Questi sono alcuni dei numeri citati dalla IEA – International Energy Agency, che in un suo articolo ha affrontato il tema dell’impatto ambientale dei bitcoin analizzando una serie di pubblicazioni scientifiche e articoli dedicati al tema.
Bitcoin e uso dell’energia
In generale, spiega l’agenzia, le prospettive legate all’uso di energia da parte del comparto bitcoin sono “molto incerte” a causa dell’andamento dei prezzi o dell’introduzione di misure restrittive per l’uso di questi strumenti.
“È importante comprendere – spiega la Iea fornendo qualche numero – che il bitcoin è solo una delle tante criptovalute, che a sua volta è una delle applicazioni della blockchain, che è a sua volta un esempio della tecnologia DLP (distributed ledger technology). Ethereum (ETH), la seconda più grande criptovaluta per valore di mercato, elabora più del doppio delle transazioni della rete bitcoin, mentre utilizza solo circa un terzo dell’energia elettrica consumata da bitcoin”.
L’ETH sfrutta, in particolare, un meccanismo definito Proof-of-Work (PoW), ma è stato annunciato un futuro passaggio al sistema Proof-of-Stake (PoS) per ridurre l’intensità energetica delle operazioni. “PoS e Proof-of-Authority (PoA) potrebbero aiutare a ridurre l’energia in uso ”, spiega la IEA.
Le previsioni secondo cui i bitcoin consumano l’energia elettrica del mondo intero e ci conducono oltre i 2 ° C apparirebbero semplicemente sensazionalistiche. Detto questo, spiega la IEA, si tratta di settore molto dinamico che richiede certamente “un attento monitoraggio e analisi rigorose, in particolare un attento monitoraggio degli hotspot locali”.
Impatto ambientale simile a quello di una grande città
Secondo una ricerca interdisciplinare realizzata da studiosi dell’Università tecnica di Monaco e del Massachusetts Institute of Technology ,negli Stati Uniti, il consumo annuo di energia legato al mining e ai Bitcoin è stato di 45,8 tonnellate di elettricità alla fine del 2018. Un quantitativo che ha provocato emissioni annuali di biossido di carbonio tra 22 e 23 megatonnellate, dato analogo a quello di una grande città occidentale.

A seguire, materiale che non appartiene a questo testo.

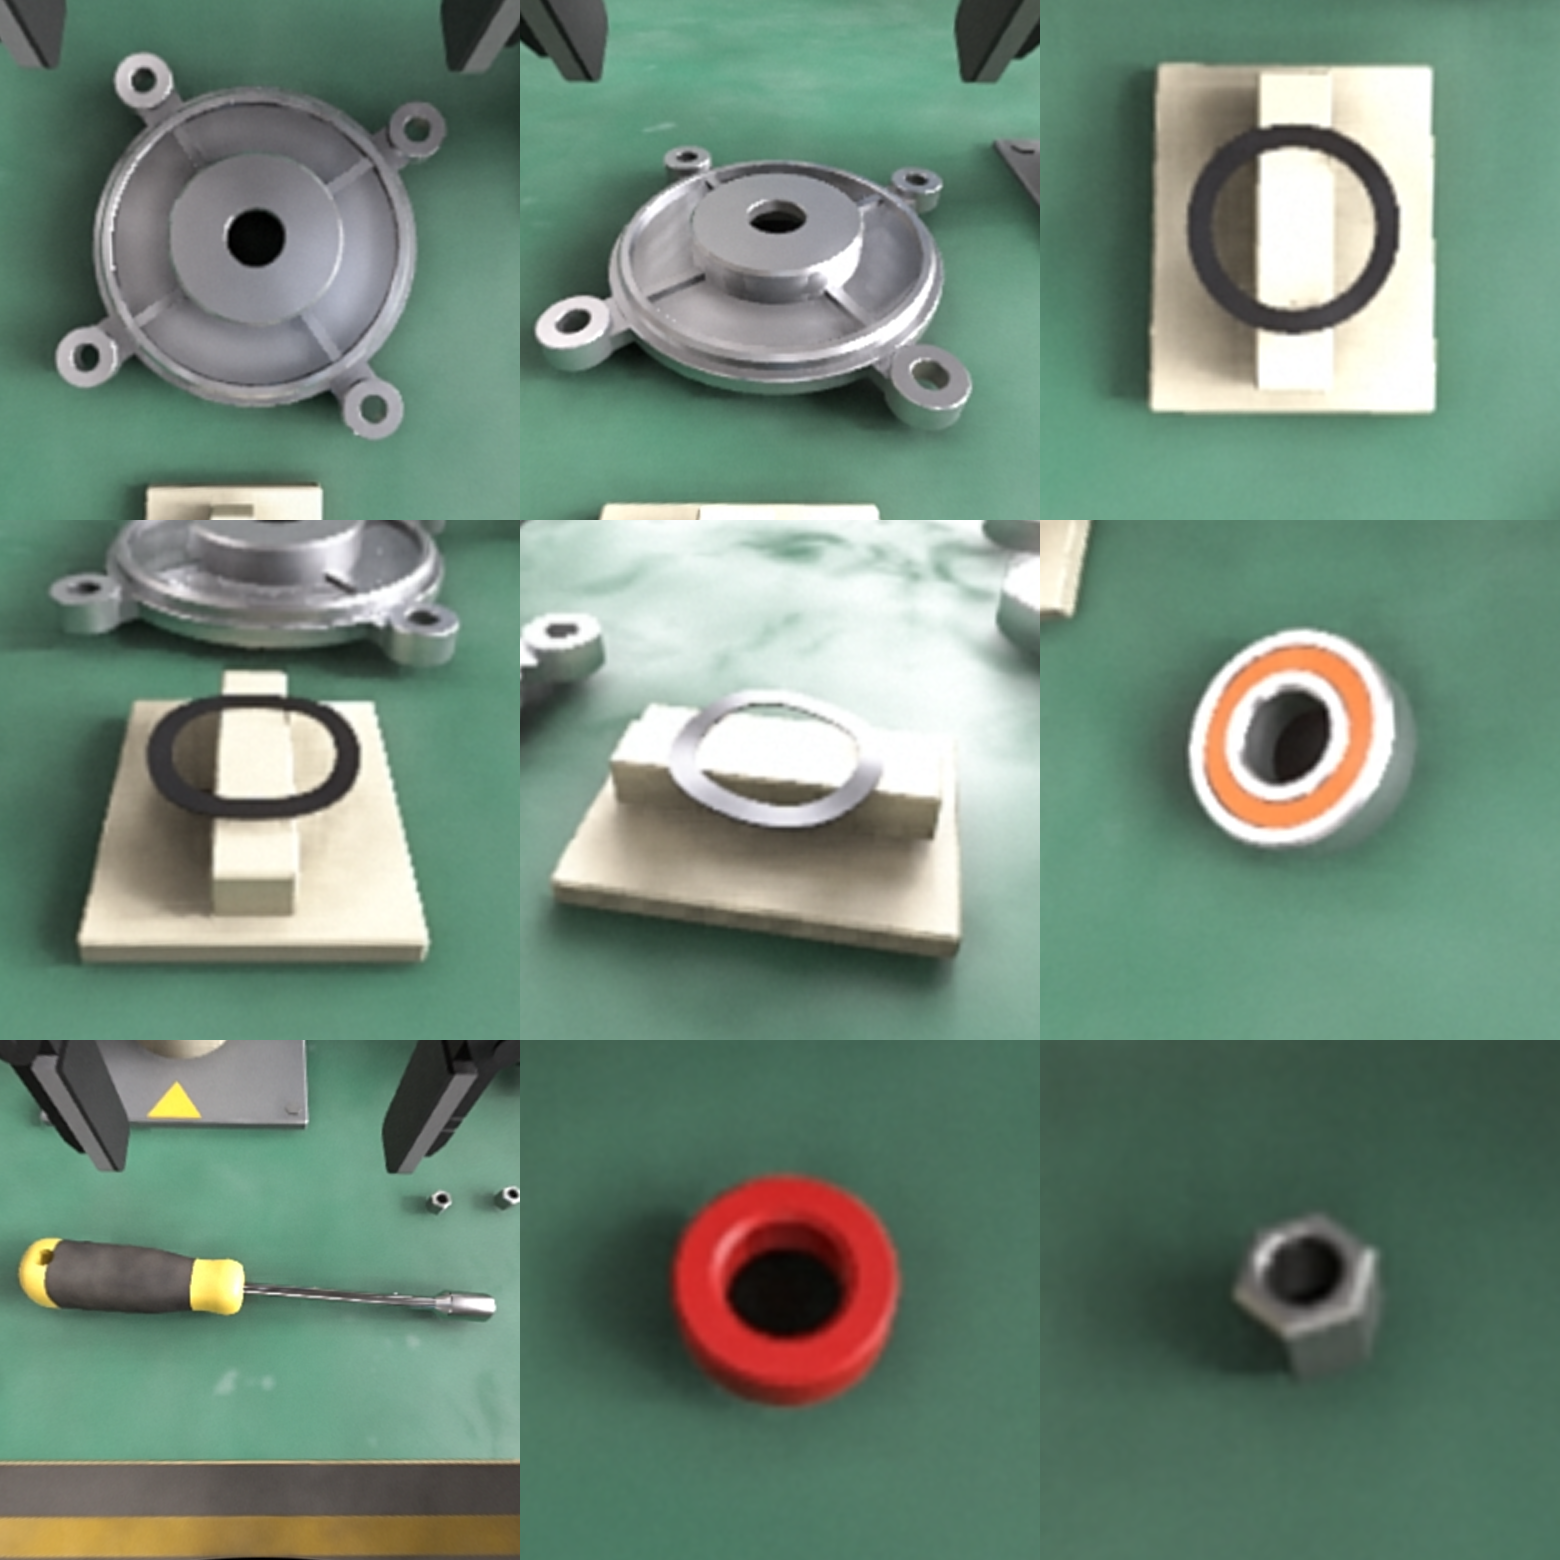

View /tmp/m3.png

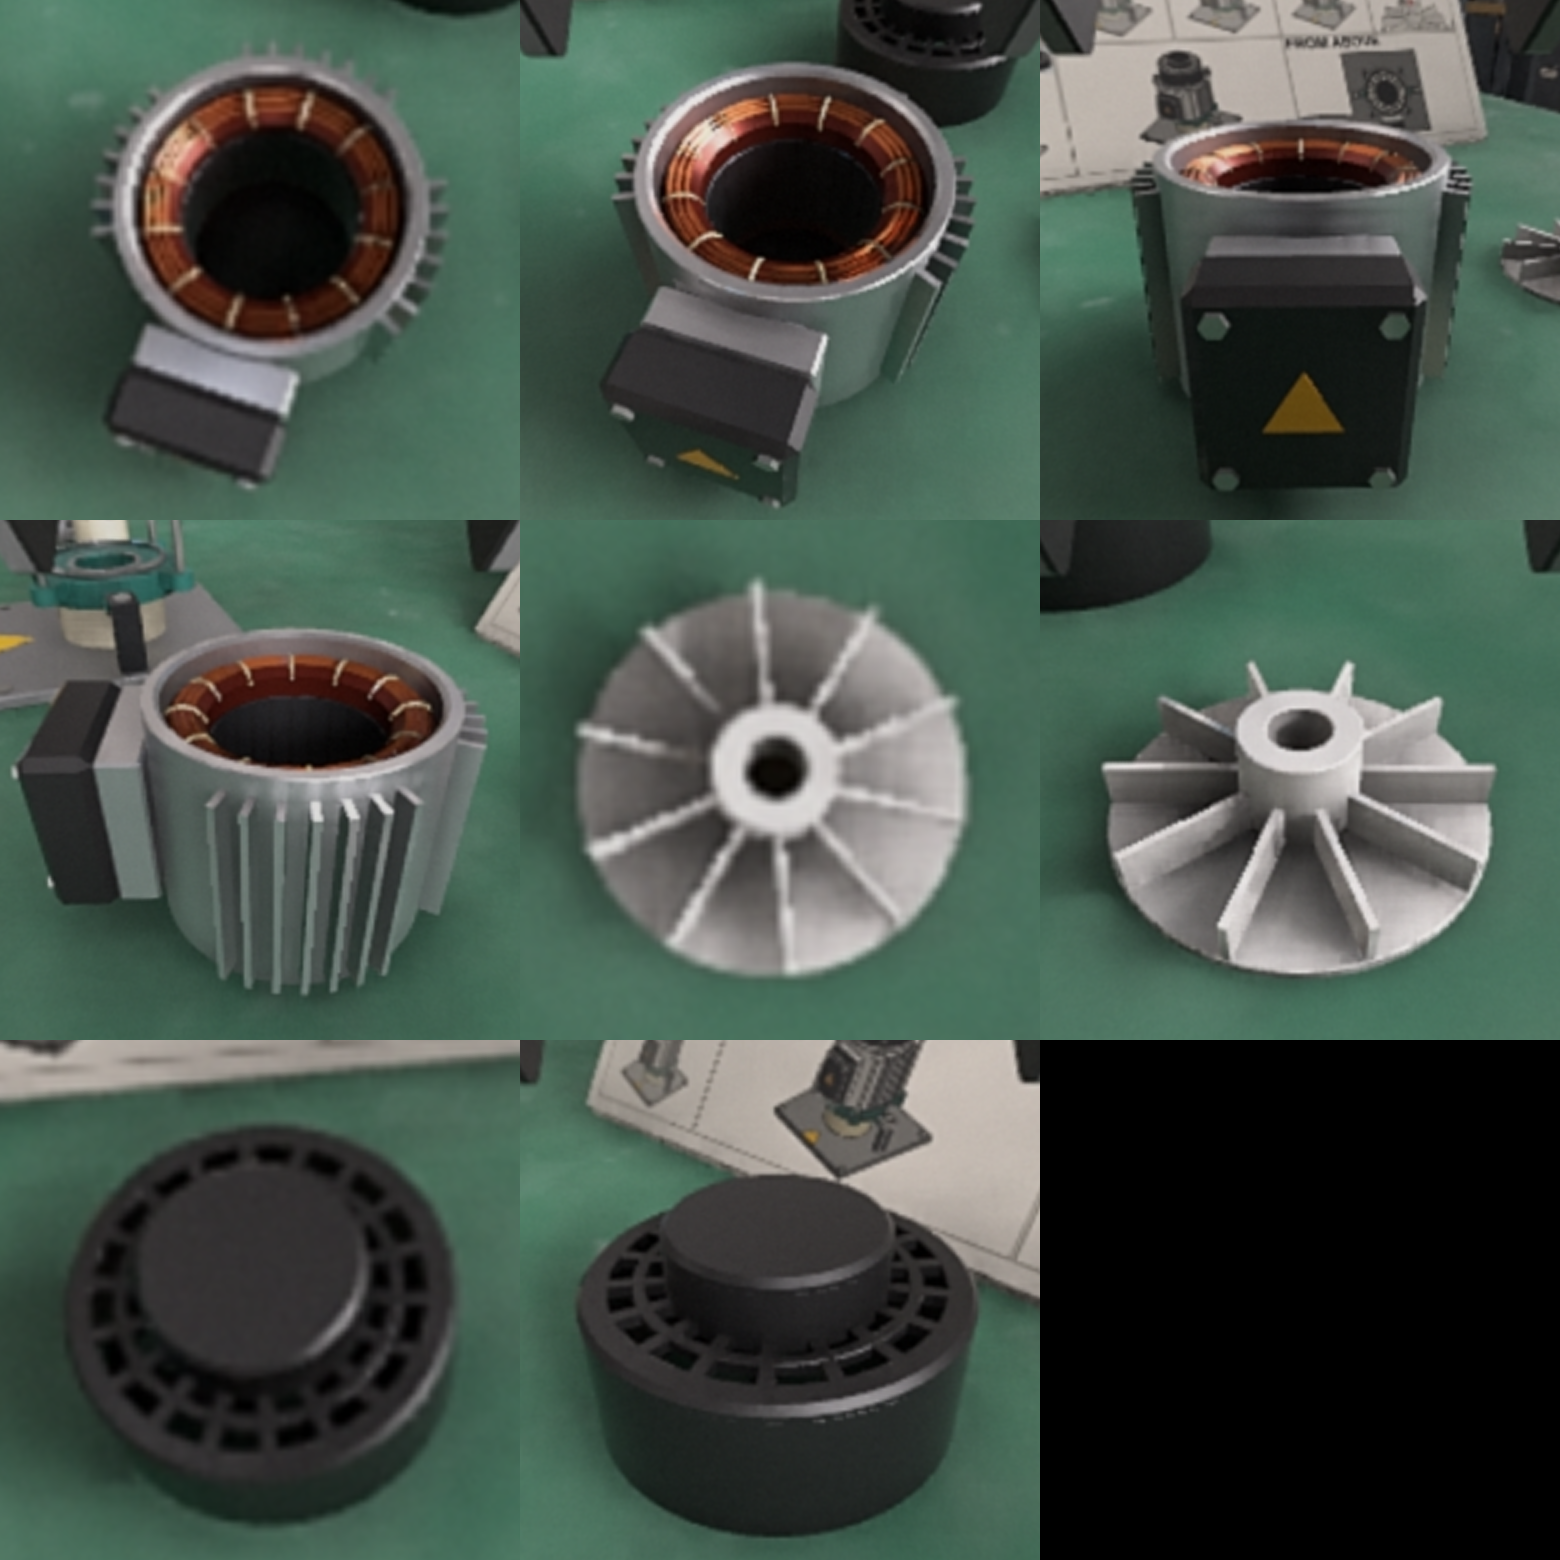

“L’impronta di carbonio dei Bitcoin è abbastanza importante da giustificare la discussione sulla possibilità di regolare la criptovaluta nelle aree in cui la generazione di elettricità è particolarmente carbon-intensive“, ha spiegato Christian Stoll uno dei ricercatori sul sito express Business.
Biitcoin e la criptovaluta di Facebook
Il bitcoin ha registrato a inizio luglio una caduta del suo prezzo al di sotto dei 10 mila dollari, un 30% in meno rispetto ai 14 mila dollari della settimana precedente. L’andamento del settore era rimasto su valori relativamente bassi per mesi, ma aveva ricevuto nuovo slancio dall’annuncio di Facebook di creare una nuova criptovaluta.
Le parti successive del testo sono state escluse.